All the same, Biden's well-known frankness can go too far and he upset Chinese students at a speech at the University of Pennsylvania in May when he told them China's communist system does not allow them to “think different.”
An immediate resolution to the air defense zone dispute is unlikely, said Jia Qingguo, professor and associate dean of the School of International Studies at Peking University.
“China will probably say to Biden that this is a standard practice for more than 20 countries. Why the fuss? It is helpful for the two sides to gage each other's intentions and clarify issues and develop some kind of understanding as to what to expect. But this issue will probably linger on," Jia said. "It is good for Biden to come at this time so that this issue gets discussed at a high level. Other issues need attention too.”
Despite the military standoff, U.S. officials see increased cooperation on a range of issues from climate change to North Korea's nuclear weapons ambitions a year after Xi took over the helm of the Communist Party.
It is not clear whether Biden will ask for Chinese help in pressuring North Korea to release U.S. war veteran Merrill Newman, 85, who it arrested last month.
The Biden visit goes some way to addressing concerns among U.S. allies in Asia that Washington is neglecting the region because of budget fights at home, Iran nuclear talks and the Syrian civil war.
Obama canceled a trip to Southeast Asia in October because of the partial U.S. government shutdown, and a much vaunted “pivot to Asia,” a strategic rebalancing of U.S. priorities toward the Pacific, has yet to show many results.
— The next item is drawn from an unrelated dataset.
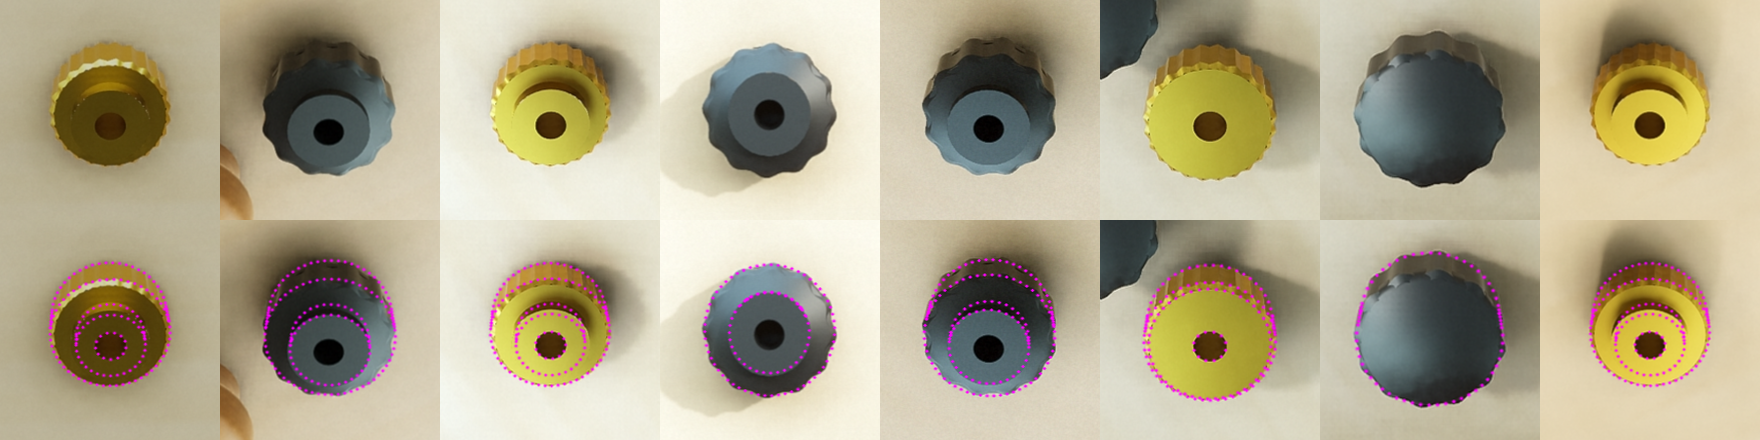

Obama's national security adviser, Susan Rice, announced in November that Obama would travel to Asia in April to make up for the cancelled visit.
“The fact that [Biden's] visit encompasses both America's allies and America's chief rival in the region is intended to show that the United States is the only power able to maintain the balance in the region, which is absolutely what the pivot was all about,” said Eyal, of the Royal United Services Institute.
He said: “a prevalent mood in Asia that the administration hasn't got the stomach for military action and is disinterested in Asia” may have propelled China to announcing its defense zone.